Yahoo Breach Extends Beyond Yahoo to Gmail, Hotmail, AOL Users

SAN FRANCISCO — Another month, another major security breach.

Yahoo confirmed Thursday that about 400,000 user names and passwords to Yahoo and other companies were stolen on Wednesday.

A group of hackers, known as the D33D Company, posted online the user names and passwords for what appeared to be 453,492 accounts belonging to Yahoo, and also Gmail, AOL, Hotmail, Comcast, MSN, SBC Global, Verizon, BellSouth and Live.com users.

The hackers wrote a brief footnote to the data dump, which has since been taken offline: “We hope that the parties responsible for managing the security of this subdomain will take this as a wake-up call, and not as a threat.”

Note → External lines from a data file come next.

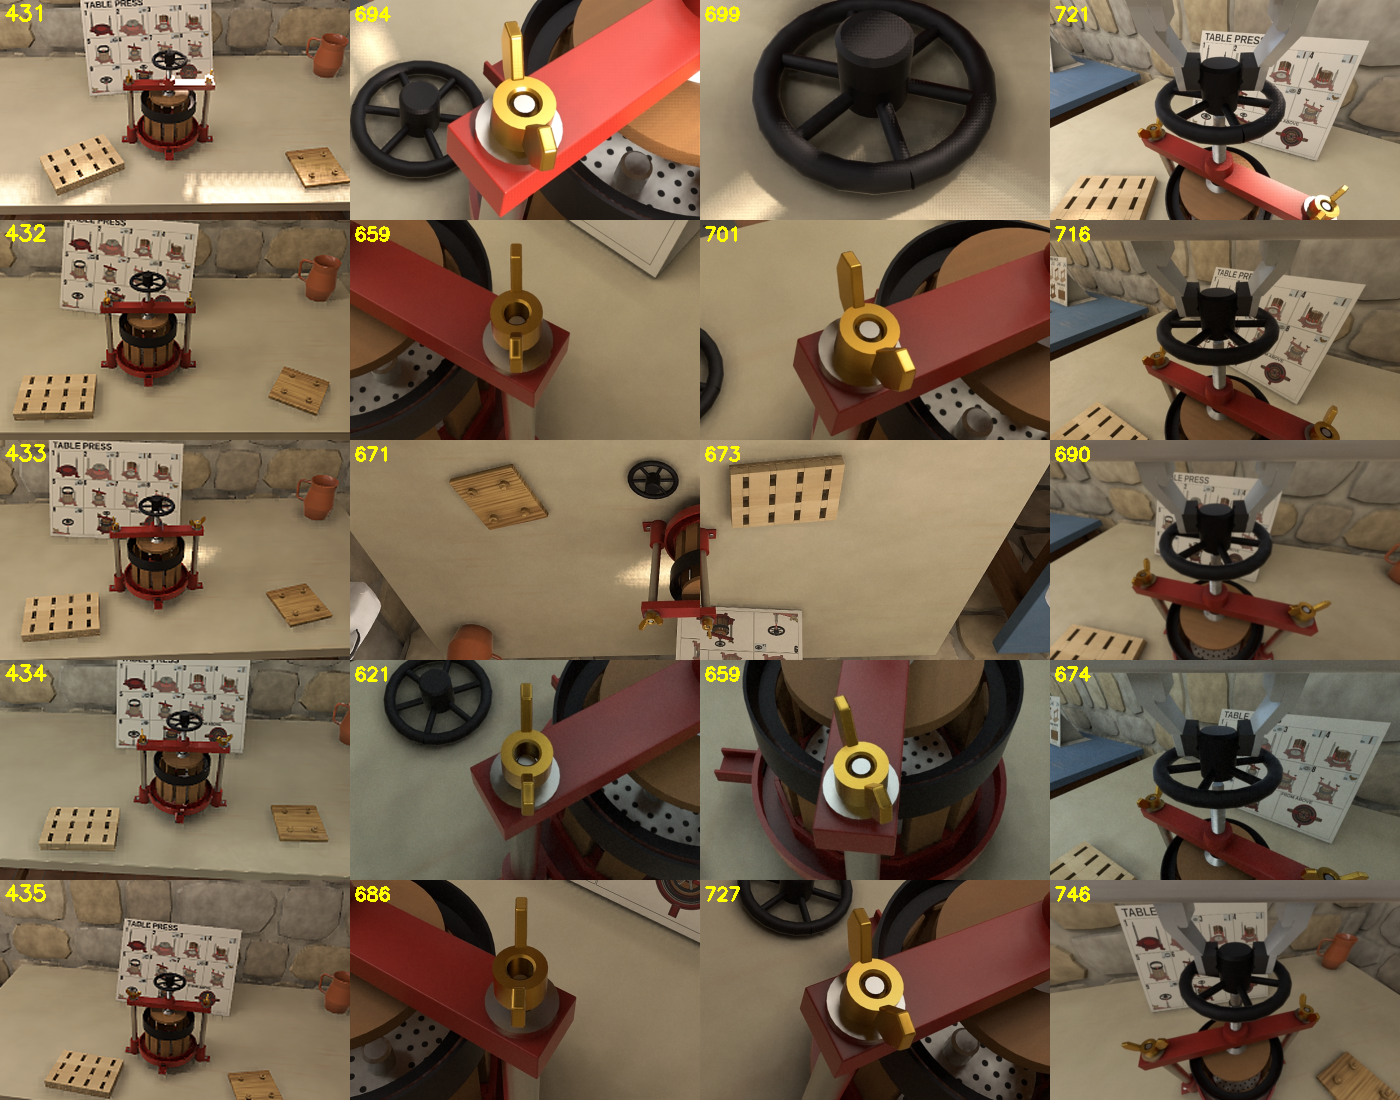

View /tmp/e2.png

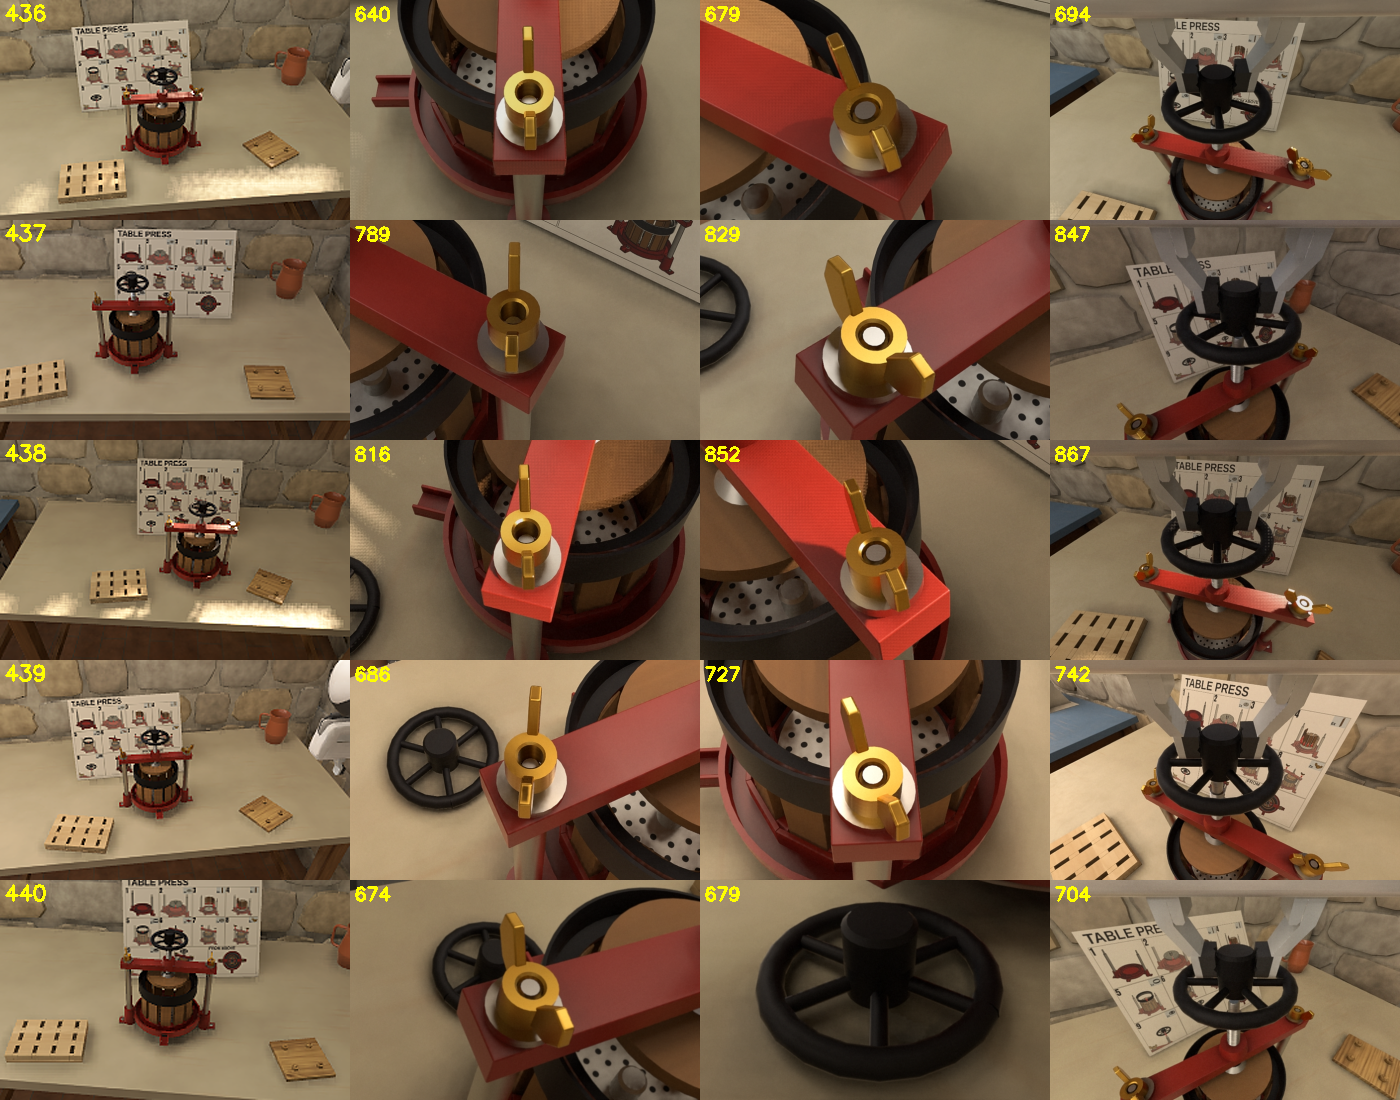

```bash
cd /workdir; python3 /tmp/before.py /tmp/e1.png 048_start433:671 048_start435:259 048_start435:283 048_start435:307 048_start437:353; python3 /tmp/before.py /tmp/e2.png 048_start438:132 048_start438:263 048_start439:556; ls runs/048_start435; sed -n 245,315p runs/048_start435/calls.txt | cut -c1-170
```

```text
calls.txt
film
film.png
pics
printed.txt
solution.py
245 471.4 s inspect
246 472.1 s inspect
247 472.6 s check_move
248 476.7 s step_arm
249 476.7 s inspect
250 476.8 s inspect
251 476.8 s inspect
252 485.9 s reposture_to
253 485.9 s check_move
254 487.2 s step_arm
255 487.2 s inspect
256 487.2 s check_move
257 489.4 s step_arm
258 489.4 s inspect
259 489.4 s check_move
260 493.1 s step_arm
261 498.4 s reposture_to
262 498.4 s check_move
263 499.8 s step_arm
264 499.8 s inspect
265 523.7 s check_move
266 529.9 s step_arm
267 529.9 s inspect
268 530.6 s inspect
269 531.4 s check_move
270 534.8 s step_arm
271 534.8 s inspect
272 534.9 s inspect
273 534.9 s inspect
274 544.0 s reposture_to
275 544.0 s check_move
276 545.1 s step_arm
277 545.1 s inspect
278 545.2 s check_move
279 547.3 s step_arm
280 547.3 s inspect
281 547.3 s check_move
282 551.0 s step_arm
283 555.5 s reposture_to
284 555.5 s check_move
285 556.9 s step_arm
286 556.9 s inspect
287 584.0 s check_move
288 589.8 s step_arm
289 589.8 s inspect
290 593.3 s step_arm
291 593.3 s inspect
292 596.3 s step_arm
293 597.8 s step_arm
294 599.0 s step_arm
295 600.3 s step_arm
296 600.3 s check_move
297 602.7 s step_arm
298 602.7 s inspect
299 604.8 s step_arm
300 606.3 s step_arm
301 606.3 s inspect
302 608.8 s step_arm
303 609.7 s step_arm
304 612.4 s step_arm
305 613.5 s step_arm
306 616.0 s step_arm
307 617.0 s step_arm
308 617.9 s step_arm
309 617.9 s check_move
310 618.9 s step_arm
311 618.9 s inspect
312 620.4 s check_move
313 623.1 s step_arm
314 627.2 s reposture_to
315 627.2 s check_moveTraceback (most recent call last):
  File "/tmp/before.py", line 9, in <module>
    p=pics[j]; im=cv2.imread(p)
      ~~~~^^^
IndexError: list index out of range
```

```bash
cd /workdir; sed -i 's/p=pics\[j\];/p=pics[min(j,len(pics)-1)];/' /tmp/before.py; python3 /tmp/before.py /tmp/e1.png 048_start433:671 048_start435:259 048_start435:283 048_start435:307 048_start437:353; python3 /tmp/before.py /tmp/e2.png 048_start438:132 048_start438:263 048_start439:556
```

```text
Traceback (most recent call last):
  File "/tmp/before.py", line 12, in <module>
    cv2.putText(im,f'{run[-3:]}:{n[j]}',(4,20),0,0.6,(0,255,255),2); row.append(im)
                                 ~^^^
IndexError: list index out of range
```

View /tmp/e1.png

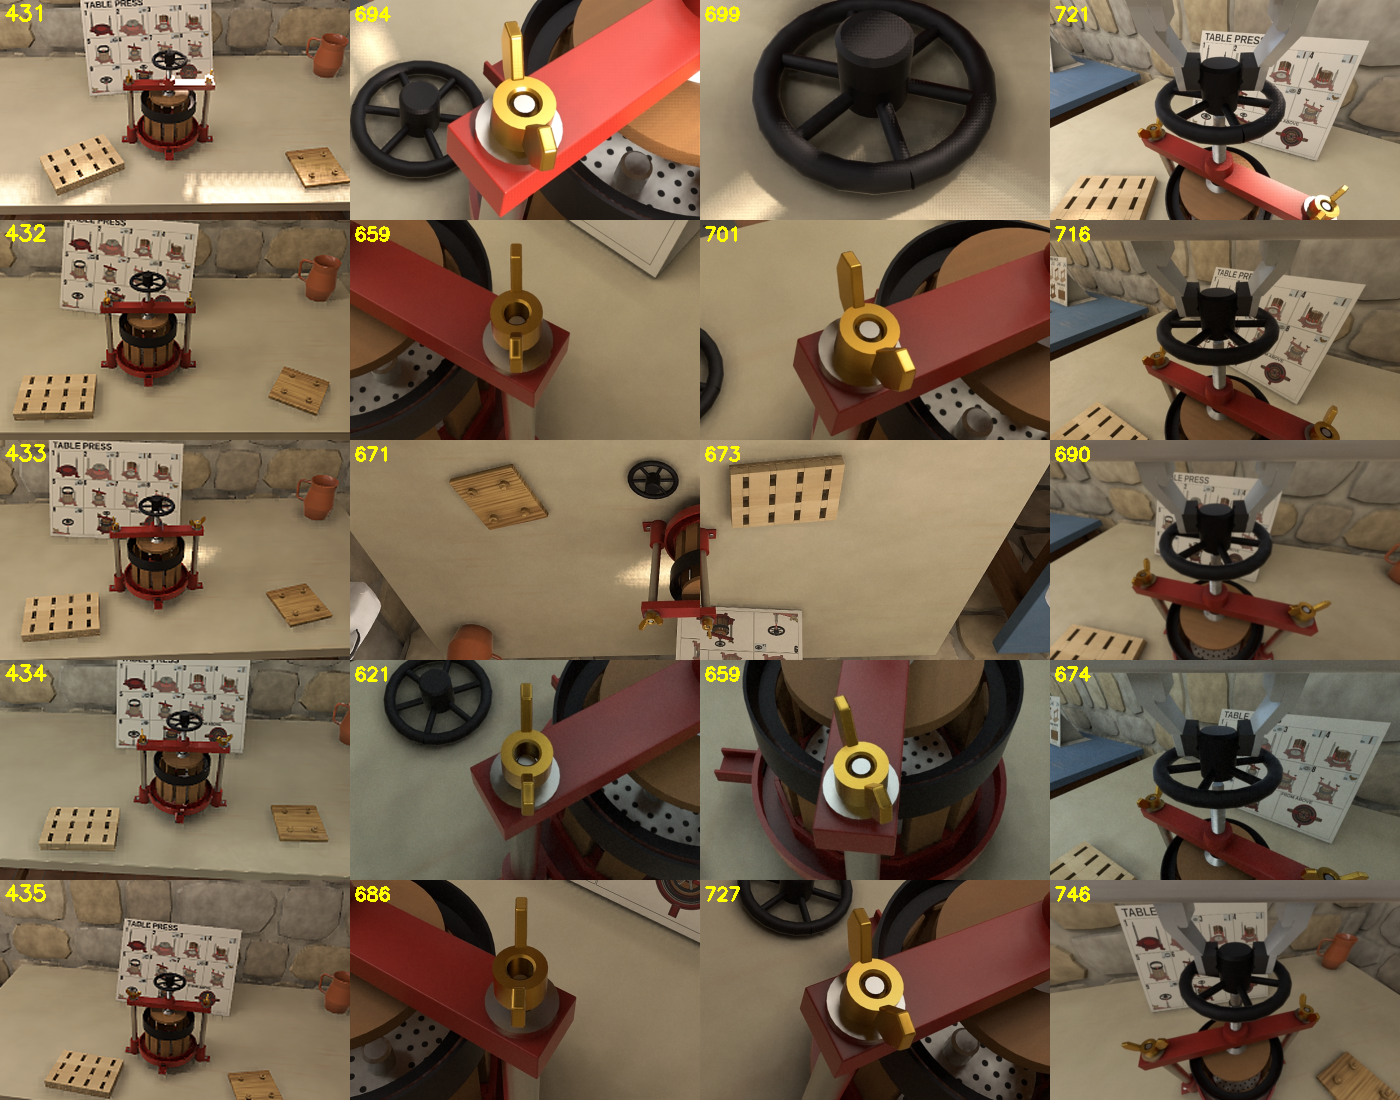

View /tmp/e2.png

The breach comes just one month after millions of user passwords for LinkedIn, the online social network for professionals, were exposed by hackers who breached its systems. The breaches highlight the ease with which hackers are able to infiltrate systems, even at some of the most widely used and sophisticated technology companies.

Marcus Carey, a researcher at Rapid7, a security company found that among the data were some 106,000 Gmail e-mail addresses, 55,000 Hotmail e-mail addresses and 25,000 AOL e-mail addresses. Those e-mail accounts were not hacked; instead people had used their e-mail address as user names for a Yahoo service.

Sucuri, a company that checks for malware, set up a Web site, labs.sucuri.net/?yahooleak, that lets concerned users check if their account details were compromised in the breach.

Dana Lengkeek, a spokeswoman for Yahoo, said the compromised accounts belonged to Yahoo’s Contributor Network, and that fewer than 5 percent of the passwords posted were still valid.

Chris Gaither, a spokesman for Google, said Google immediately reset passwords for vulnerable Gmail accounts.

The hackers claimed to have stolen the passwords using a hacking technique called an SQL injection, which exploits a software vulnerability.

“We are fixing the vulnerability that led to the disclosure of this data, changing the passwords of the affected Yahoo users and notifying companies whose user accounts may have been compromised,” Ms. Lengkeek said in the statement.

Mr. Carey said it was unclear whether Yahoo’s breach had been contained and noted that hackers could still be inside its systems.

Computer security experts recommended that Yahoo users consider changing their passwords to other sites, as hackers tend to test those passwords across multiple sites.

They were quick to chastise Yahoo for allowing hackers such an easy way into its systems. “Why haven’t organizations like Yahoo got it yet? SQL injection is a known attack,” said Mark Bower, a vice president at Voltage Security. “If what is stated is true, it’s utter negligence to store passwords in the clear.”